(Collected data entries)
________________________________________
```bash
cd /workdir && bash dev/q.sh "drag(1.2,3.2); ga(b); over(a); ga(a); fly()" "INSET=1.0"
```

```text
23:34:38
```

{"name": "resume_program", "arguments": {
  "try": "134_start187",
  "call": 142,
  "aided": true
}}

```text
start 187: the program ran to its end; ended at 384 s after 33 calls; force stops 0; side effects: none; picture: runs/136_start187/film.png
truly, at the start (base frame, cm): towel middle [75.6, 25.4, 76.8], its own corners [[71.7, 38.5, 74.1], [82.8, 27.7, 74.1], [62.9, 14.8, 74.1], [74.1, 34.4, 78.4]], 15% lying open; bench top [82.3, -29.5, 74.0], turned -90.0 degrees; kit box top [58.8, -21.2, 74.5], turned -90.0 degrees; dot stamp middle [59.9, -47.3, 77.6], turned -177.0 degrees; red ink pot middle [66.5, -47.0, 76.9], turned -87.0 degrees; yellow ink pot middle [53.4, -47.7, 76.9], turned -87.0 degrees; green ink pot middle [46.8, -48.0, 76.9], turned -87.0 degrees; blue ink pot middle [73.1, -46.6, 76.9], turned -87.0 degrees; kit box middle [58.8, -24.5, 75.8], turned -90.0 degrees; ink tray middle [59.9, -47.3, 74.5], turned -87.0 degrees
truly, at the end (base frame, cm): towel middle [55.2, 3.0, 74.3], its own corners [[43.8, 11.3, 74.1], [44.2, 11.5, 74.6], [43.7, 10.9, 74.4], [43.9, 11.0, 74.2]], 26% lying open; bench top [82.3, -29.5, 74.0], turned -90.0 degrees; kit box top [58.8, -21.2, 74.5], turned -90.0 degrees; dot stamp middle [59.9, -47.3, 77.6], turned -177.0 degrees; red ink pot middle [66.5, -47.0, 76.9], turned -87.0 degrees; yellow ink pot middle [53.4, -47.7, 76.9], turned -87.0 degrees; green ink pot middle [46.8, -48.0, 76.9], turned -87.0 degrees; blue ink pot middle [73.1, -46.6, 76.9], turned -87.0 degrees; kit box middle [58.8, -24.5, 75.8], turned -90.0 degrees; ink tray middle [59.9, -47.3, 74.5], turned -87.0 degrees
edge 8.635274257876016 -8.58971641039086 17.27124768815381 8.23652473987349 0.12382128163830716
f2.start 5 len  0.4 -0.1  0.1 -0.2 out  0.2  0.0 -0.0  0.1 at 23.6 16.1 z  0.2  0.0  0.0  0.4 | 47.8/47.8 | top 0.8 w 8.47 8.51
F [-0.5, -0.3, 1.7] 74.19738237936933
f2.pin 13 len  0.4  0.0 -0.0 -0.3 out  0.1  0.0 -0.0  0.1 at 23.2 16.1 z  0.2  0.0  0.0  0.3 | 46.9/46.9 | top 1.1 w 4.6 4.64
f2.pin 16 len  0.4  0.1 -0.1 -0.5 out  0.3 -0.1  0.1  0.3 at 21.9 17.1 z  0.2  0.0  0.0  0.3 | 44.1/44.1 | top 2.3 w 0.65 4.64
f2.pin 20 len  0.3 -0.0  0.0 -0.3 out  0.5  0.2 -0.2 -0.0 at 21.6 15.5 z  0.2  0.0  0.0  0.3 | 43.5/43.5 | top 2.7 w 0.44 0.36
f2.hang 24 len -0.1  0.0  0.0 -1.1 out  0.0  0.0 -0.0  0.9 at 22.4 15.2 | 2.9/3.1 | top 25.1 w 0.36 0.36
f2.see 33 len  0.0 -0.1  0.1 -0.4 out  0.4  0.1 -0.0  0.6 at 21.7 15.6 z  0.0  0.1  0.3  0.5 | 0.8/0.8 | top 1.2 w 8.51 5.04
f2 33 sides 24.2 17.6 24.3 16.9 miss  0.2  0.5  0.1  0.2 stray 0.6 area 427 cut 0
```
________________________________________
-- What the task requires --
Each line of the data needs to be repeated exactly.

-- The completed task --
```bash
cd /workdir && bash dev/q.sh "drag(1.2,3.2); ga(b); over(a); ga(a); fly()" "INSET=1.0"
```

```text
23:34:38
```

{"name": "resume_program", "arguments": {
  "try": "134_start187",
  "call": 142,
  "aided": true
}}

```text
start 187: the program ran to its end; ended at 384 s after 33 calls; force stops 0; side effects: none; picture: runs/136_start187/film.png
truly, at the start (base frame, cm): towel middle [75.6, 25.4, 76.8], its own corners [[71.7, 38.5, 74.1], [82.8, 27.7, 74.1], [62.9, 14.8, 74.1], [74.1, 34.4, 78.4]], 15% lying open; bench top [82.3, -29.5, 74.0], turned -90.0 degrees; kit box top [58.8, -21.2, 74.5], turned -90.0 degrees; dot stamp middle [59.9, -47.3, 77.6], turned -177.0 degrees; red ink pot middle [66.5, -47.0, 76.9], turned -87.0 degrees; yellow ink pot middle [53.4, -47.7, 76.9], turned -87.0 degrees; green ink pot middle [46.8, -48.0, 76.9], turned -87.0 degrees; blue ink pot middle [73.1, -46.6, 76.9], turned -87.0 degrees; kit box middle [58.8, -24.5, 75.8], turned -90.0 degrees; ink tray middle [59.9, -47.3, 74.5], turned -87.0 degrees
truly, at the end (base frame, cm): towel middle [55.2, 3.0, 74.3], its own corners [[43.8, 11.3, 74.1], [44.2, 11.5, 74.6], [43.7, 10.9, 74.4], [43.9, 11.0, 74.2]], 26% lying open; bench top [82.3, -29.5, 74.0], turned -90.0 degrees; kit box top [58.8, -21.2, 74.5], turned -90.0 degrees; dot stamp middle [59.9, -47.3, 77.6], turned -177.0 degrees; red ink pot middle [66.5, -47.0, 76.9], turned -87.0 degrees; yellow ink pot middle [53.4, -47.7, 76.9], turned -87.0 degrees; green ink pot middle [46.8, -48.0, 76.9], turned -87.0 degrees; blue ink pot middle [73.1, -46.6, 76.9], turned -87.0 degrees; kit box middle [58.8, -24.5, 75.8], turned -90.0 degrees; ink tray middle [59.9, -47.3, 74.5], turned -87.0 degrees
edge 8.635274257876016 -8.58971641039086 17.27124768815381 8.23652473987349 0.12382128163830716
f2.start 5 len  0.4 -0.1  0.1 -0.2 out  0.2  0.0 -0.0  0.1 at 23.6 16.1 z  0.2  0.0  0.0  0.4 | 47.8/47.8 | top 0.8 w 8.47 8.51
F [-0.5, -0.3, 1.7] 74.19738237936933
f2.pin 13 len  0.4  0.0 -0.0 -0.3 out  0.1  0.0 -0.0  0.1 at 23.2 16.1 z  0.2  0.0  0.0  0.3 | 46.9/46.9 | top 1.1 w 4.6 4.64
f2.pin 16 len  0.4  0.1 -0.1 -0.5 out  0.3 -0.1  0.1  0.3 at 21.9 17.1 z  0.2  0.0  0.0  0.3 | 44.1/44.1 | top 2.3 w 0.65 4.64
f2.pin 20 len  0.3 -0.0  0.0 -0.3 out  0.5  0.2 -0.2 -0.0 at 21.6 15.5 z  0.2  0.0  0.0  0.3 | 43.5/43.5 | top 2.7 w 0.44 0.36
f2.hang 24 len -0.1  0.0  0.0 -1.1 out  0.0  0.0 -0.0  0.9 at 22.4 15.2 | 2.9/3.1 | top 25.1 w 0.36 0.36
f2.see 33 len  0.0 -0.1  0.1 -0.4 out  0.4  0.1 -0.0  0.6 at 21.7 15.6 z  0.0  0.1  0.3  0.5 | 0.8/0.8 | top 1.2 w 8.51 5.04
f2 33 sides 24.2 17.6 24.3 16.9 miss  0.2  0.5  0.1  0.2 stray 0.6 area 427 cut 0
```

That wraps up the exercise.